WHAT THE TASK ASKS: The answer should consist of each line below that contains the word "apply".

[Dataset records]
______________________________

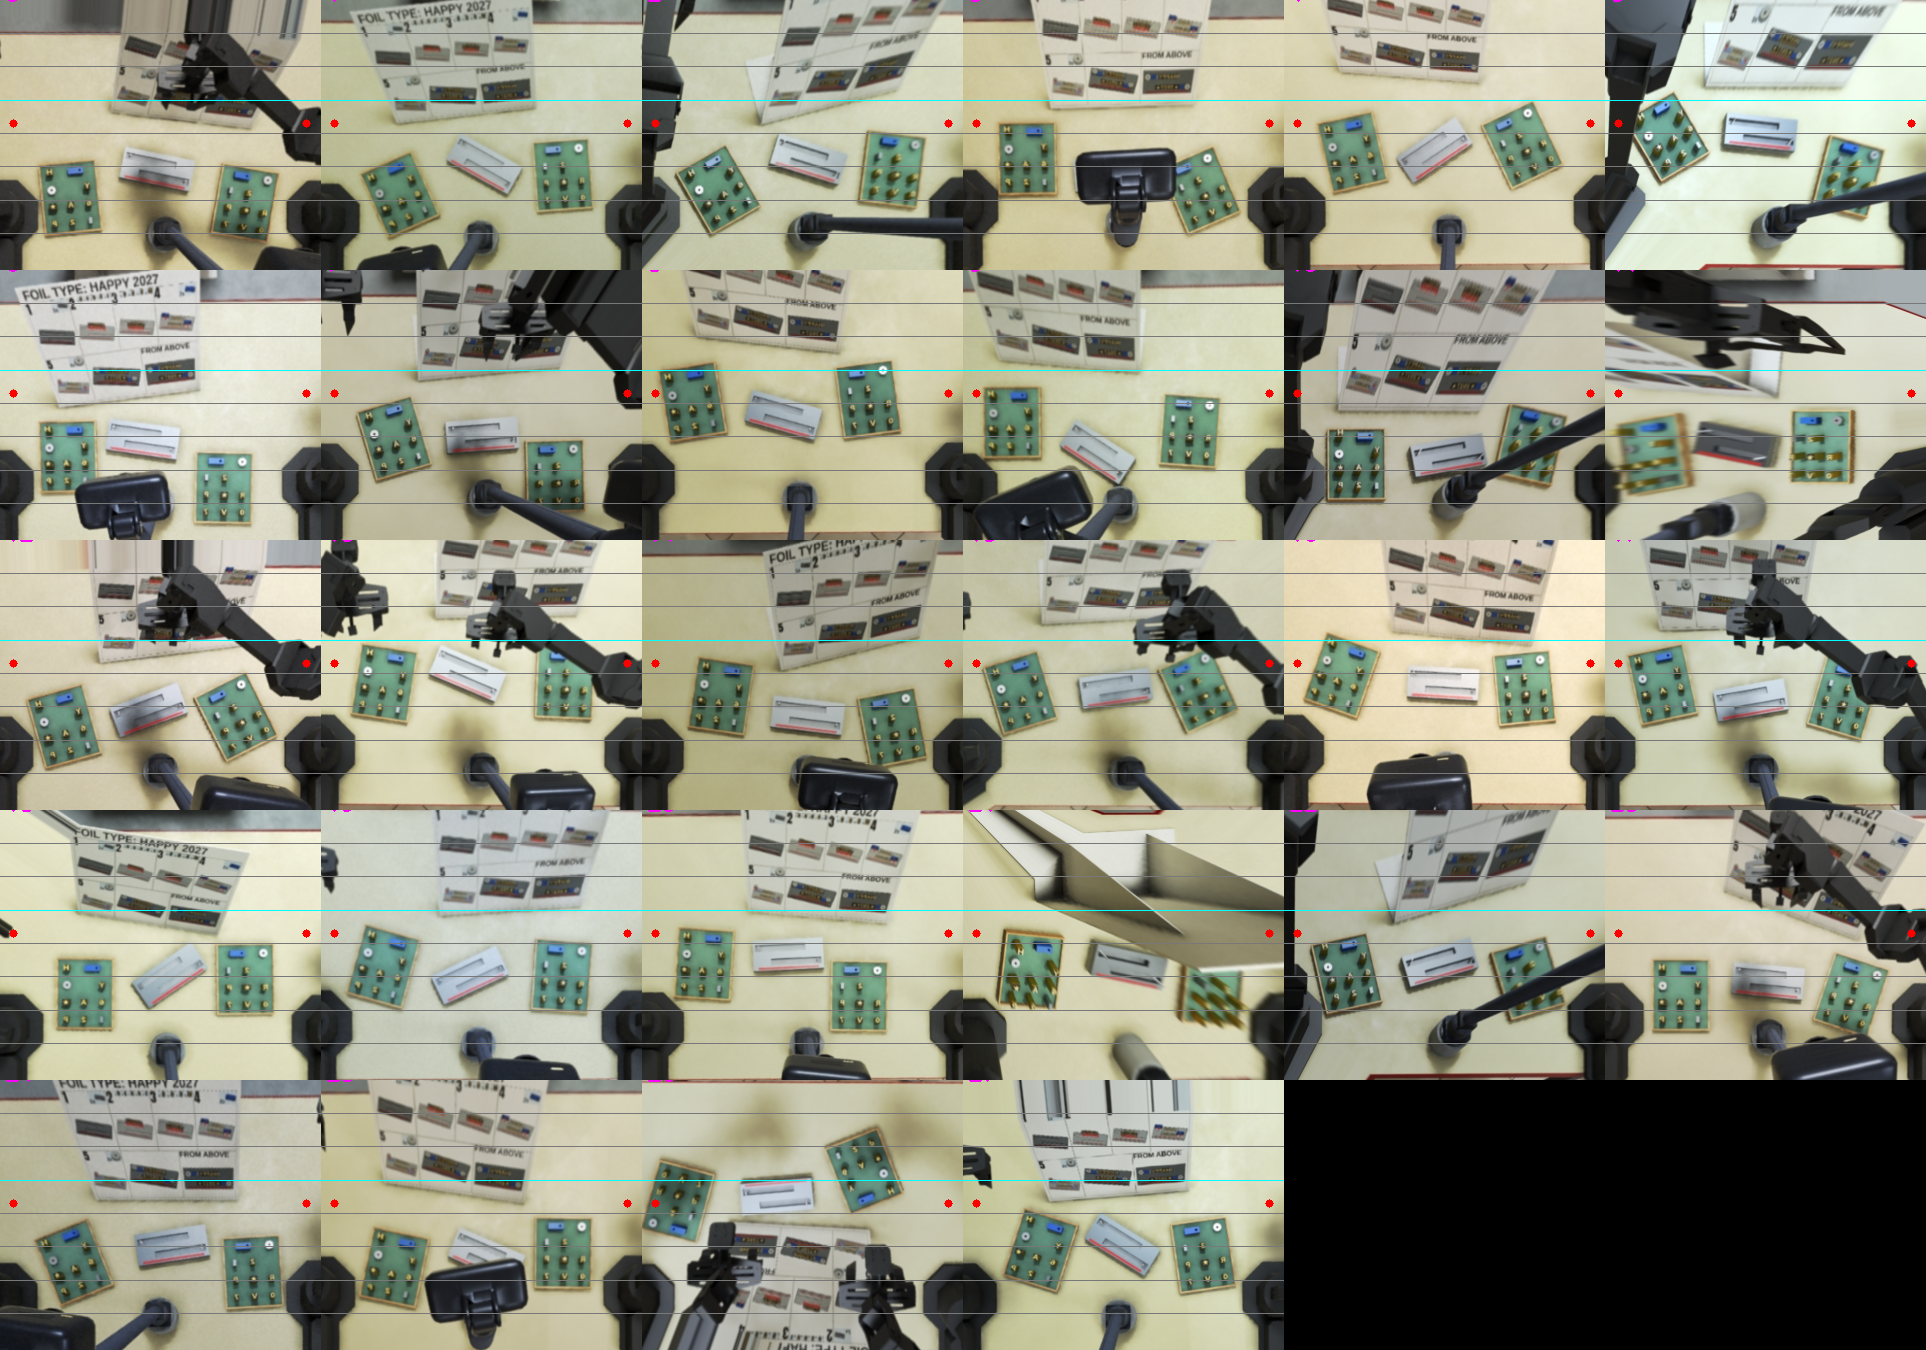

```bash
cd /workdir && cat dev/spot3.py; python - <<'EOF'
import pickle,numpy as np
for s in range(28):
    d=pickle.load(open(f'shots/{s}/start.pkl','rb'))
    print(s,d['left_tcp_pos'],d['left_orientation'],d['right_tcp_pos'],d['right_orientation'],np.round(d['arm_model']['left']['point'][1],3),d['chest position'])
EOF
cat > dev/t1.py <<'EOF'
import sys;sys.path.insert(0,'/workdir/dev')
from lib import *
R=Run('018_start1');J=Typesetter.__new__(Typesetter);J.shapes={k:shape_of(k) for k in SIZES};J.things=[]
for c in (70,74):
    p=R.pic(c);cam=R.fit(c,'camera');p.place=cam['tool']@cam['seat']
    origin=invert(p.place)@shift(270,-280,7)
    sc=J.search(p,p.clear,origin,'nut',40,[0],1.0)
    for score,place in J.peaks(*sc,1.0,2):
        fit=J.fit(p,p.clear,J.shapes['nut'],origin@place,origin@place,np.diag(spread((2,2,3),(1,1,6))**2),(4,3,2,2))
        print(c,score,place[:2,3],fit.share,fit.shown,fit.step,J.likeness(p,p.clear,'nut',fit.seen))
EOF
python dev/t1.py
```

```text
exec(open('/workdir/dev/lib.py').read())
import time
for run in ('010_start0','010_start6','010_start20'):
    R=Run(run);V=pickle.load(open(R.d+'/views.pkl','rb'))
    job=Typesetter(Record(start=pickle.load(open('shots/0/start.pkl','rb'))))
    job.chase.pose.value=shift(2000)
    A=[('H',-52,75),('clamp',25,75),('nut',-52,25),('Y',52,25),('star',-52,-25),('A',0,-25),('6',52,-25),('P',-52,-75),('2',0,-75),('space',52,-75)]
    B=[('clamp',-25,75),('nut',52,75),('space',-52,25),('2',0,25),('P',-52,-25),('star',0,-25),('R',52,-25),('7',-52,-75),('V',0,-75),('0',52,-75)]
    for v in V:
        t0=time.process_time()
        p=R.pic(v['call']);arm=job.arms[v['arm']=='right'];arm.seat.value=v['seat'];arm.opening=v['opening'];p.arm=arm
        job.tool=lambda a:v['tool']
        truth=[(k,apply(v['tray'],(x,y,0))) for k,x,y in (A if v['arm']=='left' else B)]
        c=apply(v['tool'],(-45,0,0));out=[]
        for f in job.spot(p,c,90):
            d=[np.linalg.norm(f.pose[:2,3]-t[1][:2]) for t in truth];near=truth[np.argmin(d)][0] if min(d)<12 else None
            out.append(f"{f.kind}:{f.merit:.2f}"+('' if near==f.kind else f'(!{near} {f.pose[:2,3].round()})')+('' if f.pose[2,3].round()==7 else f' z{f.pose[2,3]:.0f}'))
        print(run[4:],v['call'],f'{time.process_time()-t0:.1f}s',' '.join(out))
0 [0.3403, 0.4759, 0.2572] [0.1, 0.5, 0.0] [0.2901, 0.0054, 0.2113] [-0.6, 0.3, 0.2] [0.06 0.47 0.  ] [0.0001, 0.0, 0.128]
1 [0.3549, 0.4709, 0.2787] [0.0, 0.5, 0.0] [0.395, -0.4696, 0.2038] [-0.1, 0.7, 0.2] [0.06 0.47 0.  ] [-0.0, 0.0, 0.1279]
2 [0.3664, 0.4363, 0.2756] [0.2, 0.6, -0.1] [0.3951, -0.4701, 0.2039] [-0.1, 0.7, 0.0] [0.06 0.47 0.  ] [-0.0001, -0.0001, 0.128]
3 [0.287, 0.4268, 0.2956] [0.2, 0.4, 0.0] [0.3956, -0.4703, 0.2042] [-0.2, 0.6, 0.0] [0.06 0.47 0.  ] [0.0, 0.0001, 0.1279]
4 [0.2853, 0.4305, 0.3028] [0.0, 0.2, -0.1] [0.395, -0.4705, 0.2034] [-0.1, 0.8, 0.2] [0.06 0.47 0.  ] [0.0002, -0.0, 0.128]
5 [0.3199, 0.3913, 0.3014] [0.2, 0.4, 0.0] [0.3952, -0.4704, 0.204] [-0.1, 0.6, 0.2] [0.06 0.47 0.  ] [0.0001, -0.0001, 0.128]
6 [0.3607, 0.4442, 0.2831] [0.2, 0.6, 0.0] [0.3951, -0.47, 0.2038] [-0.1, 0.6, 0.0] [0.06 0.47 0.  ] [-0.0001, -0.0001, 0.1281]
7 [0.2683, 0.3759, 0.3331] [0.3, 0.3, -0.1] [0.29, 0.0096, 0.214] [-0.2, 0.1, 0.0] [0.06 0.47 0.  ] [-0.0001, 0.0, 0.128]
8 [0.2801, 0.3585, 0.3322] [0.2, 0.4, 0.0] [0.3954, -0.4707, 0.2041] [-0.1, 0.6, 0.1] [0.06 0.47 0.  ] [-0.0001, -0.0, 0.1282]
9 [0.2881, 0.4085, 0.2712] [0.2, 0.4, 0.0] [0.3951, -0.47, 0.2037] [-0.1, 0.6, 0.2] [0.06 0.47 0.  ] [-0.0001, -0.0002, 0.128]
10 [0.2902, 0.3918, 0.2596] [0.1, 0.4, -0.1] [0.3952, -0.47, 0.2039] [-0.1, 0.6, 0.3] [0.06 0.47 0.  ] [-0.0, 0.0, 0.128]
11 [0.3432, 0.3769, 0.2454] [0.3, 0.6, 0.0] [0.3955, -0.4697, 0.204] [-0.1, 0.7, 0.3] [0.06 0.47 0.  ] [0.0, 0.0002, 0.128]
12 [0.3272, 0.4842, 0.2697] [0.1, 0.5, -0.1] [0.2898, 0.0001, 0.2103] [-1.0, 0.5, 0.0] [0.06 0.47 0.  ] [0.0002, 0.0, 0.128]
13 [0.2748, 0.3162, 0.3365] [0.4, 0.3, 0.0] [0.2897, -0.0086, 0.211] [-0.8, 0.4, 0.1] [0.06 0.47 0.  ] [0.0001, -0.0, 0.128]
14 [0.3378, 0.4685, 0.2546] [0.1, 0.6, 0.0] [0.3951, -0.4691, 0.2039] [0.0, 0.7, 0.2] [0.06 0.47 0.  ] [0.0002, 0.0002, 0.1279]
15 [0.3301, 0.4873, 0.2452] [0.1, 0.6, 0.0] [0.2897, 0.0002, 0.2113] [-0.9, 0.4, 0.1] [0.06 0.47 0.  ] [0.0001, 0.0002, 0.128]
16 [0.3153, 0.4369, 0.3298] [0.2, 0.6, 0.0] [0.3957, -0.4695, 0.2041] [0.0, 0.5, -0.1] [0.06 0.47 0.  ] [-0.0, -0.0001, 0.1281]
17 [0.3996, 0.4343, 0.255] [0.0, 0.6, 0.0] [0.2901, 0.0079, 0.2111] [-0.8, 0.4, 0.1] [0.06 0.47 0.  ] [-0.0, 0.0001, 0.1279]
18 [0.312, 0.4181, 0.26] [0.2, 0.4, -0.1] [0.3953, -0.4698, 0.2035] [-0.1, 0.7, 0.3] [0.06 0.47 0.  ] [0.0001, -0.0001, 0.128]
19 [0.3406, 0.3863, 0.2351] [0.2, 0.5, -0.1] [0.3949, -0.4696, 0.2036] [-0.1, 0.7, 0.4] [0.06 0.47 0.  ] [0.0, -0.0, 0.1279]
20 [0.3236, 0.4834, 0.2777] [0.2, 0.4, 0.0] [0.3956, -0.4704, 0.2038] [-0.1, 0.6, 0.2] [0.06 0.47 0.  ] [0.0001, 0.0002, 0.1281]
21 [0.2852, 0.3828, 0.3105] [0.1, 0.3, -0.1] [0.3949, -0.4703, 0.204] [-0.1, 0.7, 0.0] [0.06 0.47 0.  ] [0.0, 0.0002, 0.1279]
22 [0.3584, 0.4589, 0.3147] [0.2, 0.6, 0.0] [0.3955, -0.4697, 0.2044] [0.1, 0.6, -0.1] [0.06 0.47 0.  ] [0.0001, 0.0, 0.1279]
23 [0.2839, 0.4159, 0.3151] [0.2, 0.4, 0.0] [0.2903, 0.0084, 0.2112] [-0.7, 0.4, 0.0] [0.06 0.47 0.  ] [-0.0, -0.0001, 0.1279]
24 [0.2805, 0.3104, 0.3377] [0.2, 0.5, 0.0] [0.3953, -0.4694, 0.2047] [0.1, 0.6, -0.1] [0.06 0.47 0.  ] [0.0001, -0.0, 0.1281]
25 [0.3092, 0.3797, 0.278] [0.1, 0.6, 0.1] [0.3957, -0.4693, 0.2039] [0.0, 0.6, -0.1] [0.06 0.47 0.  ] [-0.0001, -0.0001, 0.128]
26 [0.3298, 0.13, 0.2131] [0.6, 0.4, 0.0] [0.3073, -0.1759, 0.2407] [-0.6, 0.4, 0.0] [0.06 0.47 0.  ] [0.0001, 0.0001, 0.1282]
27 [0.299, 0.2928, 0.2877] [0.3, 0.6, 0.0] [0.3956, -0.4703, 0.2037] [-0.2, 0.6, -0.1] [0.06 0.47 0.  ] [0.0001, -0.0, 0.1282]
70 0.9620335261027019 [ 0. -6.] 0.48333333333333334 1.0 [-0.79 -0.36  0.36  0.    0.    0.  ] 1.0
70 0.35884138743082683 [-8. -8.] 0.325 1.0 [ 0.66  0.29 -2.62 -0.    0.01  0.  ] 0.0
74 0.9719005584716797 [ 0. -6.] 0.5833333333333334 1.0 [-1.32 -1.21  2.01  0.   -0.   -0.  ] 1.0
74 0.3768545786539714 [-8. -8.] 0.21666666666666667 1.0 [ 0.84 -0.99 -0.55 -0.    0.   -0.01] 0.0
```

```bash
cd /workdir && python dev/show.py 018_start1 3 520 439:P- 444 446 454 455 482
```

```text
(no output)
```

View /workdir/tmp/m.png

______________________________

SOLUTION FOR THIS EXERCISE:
        truth=[(k,apply(v['tray'],(x,y,0))) for k,x,y in (A if v['arm']=='left' else B)]
        c=apply(v['tool'],(-45,0,0));out=[]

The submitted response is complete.